5 Reason for Church Planting

“So, why are you planting a church, Jonathan?” As a new church planter, I often get this question. It made me think for a moment as I answered folks whom I met over coffee or at their houses asking people to partner financially to invest in our church plant for Sola Church.

Here are five reasons we believe in planting a church right here and right now.

1. Gospel Calling 

“Therefore, go make disciples of all nation” (Matt 28:19-20). As my wife and I pursue this calling into church planting, we sense this is a gospel obedience to the Great Commission. We sense that if we do not plant, we are sinning against God.

Why are we for church planting? Because Jesus is for church planting. We do not plant churches so that we can reach the community, but the other way around.

Church planting work starts from the fervency of prayer. Prayer for lost souls getting saved leads to evangelizing to the lost. The lost being evangelized and saved leads to making disciples. Making disciples leads to multiplying churches by engaging kingdom impact.

Why plant? Because of the Great Commission of Gospel calling. I love what Jonathan Leeman said about church planting rooted in the Scripture.

“Why does every young church planter these days feel compelled to articulate a “mission statement” and a “vision statement,” which will then be regularly rehearsed on stage, in videos, and all the church’s literature? If you had asked pastors for the first two thousand years of church history what their mission statement was, they would have looked confused by the question and then probably opened their Bibles and pointed to the last verses of Matthew 28.”

 

2. Disciples Making  

Someone may say, “Don’t we have plenty of churches already?”

The truth is that we do not have enough churches, and the reality there are more surviving churches (dying churches) than thriving churches.

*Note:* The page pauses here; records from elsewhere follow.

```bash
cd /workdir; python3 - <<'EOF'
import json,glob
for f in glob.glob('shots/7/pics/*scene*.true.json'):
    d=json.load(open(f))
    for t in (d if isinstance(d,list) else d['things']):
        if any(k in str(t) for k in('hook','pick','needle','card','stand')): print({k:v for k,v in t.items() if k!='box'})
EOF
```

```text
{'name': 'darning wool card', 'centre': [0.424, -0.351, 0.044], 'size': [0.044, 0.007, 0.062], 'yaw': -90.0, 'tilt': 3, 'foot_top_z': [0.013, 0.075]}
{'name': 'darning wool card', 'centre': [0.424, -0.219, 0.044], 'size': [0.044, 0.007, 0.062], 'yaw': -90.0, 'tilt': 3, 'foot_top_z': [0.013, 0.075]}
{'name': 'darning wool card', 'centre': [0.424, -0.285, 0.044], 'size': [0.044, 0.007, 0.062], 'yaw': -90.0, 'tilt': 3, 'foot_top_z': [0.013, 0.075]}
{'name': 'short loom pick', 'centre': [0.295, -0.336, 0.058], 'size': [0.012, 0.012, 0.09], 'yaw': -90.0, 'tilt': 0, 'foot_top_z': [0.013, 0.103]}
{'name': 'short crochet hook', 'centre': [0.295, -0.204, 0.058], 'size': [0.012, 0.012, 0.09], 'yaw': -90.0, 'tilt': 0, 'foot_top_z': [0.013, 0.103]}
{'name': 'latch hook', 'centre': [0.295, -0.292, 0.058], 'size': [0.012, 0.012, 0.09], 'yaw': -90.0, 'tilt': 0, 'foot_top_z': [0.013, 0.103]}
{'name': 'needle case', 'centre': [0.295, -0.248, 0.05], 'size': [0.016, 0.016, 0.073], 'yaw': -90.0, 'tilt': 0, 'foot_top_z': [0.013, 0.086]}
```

Too often, because of church politics, internal fighting, and conflict within the body, churches have forgotten to keep the main thing the main thing. As a result, churches have become more about joyless legalism and lifeless moralism, which is not centered on the gospel of missional work.

The way to counterculture against churches closing down is to open up new ones through church planting!

 

3. Flourishing Community 

“I will make you fishers of men” (Matt 4:19).

I can almost hear people saying in their minds, “Well, new church plants don’t help the other existing churches in the area. You should have the existing ones first and then think about planting!”

Too often, established churches struggle with the idea of church planting are two reasons. (1) Failure to faithfully make disciples, (2) Failure to raise mature Christians.

As if you would, the church has become more about being an aquarium of hoarding fishes, rather than being a village of catching fishes of a flourishing community of fishermen.

 

4. Strategic Moment 

The apostle Paul in the early church has laid out a strategy for planting churches as he has planted in urban areas (Acts 16:9).

Where do you catch many fish? Where there are many fishes. If you would, where would you reach the lost? Where there are many lost people.

In the midst of where darkness seems too overwhelming in our society, it is the opportunity for the church to shine even brighter. When sin abounds, the gospel abounds even more (Romans 5:20).

D.L. Moody said it well, “Cities are centers of influence. Water runs downhill and the highest hills in America are the great cities. If we can stir them up, we can stir the whole country.”

5. World Outreach  

Senses/statistics have proven, that with more church planting more new converts, new generations, and new residents are brought forth.

If you want your church to look more like the earth church in Acts, there’s no experience like you will have than church planting work.

While looking at the history of American Revivalism through the lens of our reality today, each previous evangelistic movement gradually ended due to a lack of discipleship put forth from healthy churches after the “revival” ended and the “evangelistic crusade” left town.

 

Best Time to Plant a Church is Now 

There’s an old proverb that goes like this, “The best time to plant a tree was 20 years ago. The second-best time is now.”

I believe one of the biggest challenges in reaching the urban community with the gospel is poor gospel stewardship all across the cities throughout America.

The church becomes like Jonah. The believers are running away from the people as it makes them feel uncomfortable.

People are moving into the cities much faster than churches are moving into the cities. The Great Commission mandate of Christ is the movement of the world. There has never been a more crucial moment such as now.